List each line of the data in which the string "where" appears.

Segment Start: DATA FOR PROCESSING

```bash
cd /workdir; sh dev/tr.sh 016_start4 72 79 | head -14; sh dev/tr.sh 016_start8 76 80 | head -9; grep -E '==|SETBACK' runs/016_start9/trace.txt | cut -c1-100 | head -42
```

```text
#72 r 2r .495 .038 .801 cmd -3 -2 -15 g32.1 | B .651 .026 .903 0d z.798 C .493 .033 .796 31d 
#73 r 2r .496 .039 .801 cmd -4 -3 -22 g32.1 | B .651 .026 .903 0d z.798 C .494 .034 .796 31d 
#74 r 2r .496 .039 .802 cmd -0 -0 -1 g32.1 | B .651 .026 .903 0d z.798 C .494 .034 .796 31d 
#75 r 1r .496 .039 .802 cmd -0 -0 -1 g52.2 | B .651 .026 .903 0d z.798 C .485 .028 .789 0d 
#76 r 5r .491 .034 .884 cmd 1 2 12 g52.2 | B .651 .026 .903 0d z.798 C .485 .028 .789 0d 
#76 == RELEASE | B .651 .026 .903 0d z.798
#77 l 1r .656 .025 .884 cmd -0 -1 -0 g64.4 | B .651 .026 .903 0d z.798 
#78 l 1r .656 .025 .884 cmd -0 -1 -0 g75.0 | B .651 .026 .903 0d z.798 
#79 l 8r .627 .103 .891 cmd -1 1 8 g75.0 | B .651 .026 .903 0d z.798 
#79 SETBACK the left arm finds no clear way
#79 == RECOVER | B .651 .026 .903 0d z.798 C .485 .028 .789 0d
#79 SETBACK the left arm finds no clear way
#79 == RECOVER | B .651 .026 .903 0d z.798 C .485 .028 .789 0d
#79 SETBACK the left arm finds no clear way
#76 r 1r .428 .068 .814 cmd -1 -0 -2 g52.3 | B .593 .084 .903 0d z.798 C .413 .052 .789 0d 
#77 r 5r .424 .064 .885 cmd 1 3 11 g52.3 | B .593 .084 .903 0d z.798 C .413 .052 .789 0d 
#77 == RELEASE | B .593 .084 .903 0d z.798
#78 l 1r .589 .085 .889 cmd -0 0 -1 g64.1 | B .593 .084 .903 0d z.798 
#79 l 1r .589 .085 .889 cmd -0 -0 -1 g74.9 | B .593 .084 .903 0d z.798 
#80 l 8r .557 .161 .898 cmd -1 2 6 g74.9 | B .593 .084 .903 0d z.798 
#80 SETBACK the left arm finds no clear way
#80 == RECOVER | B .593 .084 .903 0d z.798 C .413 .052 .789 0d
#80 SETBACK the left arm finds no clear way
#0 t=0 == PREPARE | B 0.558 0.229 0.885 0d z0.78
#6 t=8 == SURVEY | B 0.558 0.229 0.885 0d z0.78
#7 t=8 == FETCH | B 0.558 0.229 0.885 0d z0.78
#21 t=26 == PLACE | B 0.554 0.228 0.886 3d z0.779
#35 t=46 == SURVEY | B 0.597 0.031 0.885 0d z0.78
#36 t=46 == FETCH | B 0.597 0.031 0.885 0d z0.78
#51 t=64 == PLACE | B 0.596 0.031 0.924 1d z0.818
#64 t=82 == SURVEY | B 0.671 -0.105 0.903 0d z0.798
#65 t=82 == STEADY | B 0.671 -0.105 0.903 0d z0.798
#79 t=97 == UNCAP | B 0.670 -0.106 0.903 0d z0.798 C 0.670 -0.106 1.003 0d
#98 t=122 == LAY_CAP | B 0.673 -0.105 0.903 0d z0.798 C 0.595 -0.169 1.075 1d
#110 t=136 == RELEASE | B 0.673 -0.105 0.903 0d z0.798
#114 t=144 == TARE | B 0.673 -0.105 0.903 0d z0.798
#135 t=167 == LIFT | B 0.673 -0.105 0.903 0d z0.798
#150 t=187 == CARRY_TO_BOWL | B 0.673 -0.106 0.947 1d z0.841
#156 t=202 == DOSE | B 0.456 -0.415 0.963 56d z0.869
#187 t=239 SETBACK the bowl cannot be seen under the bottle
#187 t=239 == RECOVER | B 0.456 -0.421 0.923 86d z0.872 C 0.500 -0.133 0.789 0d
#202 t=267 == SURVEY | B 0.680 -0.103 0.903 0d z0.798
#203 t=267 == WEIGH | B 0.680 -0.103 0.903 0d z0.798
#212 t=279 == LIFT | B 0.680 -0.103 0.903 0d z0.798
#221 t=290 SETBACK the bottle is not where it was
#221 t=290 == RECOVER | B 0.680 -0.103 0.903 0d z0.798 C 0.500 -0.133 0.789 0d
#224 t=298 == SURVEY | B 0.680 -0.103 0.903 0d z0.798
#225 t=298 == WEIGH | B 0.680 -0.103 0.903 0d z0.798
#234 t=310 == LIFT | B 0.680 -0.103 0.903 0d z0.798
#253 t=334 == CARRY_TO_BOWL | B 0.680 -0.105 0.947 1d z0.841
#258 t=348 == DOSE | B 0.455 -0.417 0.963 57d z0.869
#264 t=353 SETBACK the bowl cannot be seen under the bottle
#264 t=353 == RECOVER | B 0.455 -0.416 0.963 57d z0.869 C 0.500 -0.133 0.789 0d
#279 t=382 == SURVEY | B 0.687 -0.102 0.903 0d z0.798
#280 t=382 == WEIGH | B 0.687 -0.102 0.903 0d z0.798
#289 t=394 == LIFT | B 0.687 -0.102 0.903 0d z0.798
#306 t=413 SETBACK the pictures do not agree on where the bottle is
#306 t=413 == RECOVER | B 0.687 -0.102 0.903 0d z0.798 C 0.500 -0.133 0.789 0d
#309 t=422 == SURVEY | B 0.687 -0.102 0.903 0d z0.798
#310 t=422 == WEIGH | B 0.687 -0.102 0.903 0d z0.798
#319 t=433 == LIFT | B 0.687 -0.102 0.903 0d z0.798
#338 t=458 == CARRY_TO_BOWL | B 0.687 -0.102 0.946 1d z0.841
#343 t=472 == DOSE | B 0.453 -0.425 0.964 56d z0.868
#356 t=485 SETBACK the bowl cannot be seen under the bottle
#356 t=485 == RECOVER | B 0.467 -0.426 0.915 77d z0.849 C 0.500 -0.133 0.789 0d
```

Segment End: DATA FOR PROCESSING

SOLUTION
#221 t=290 SETBACK the bottle is not where it was
#306 t=413 SETBACK the pictures do not agree on where the bottle is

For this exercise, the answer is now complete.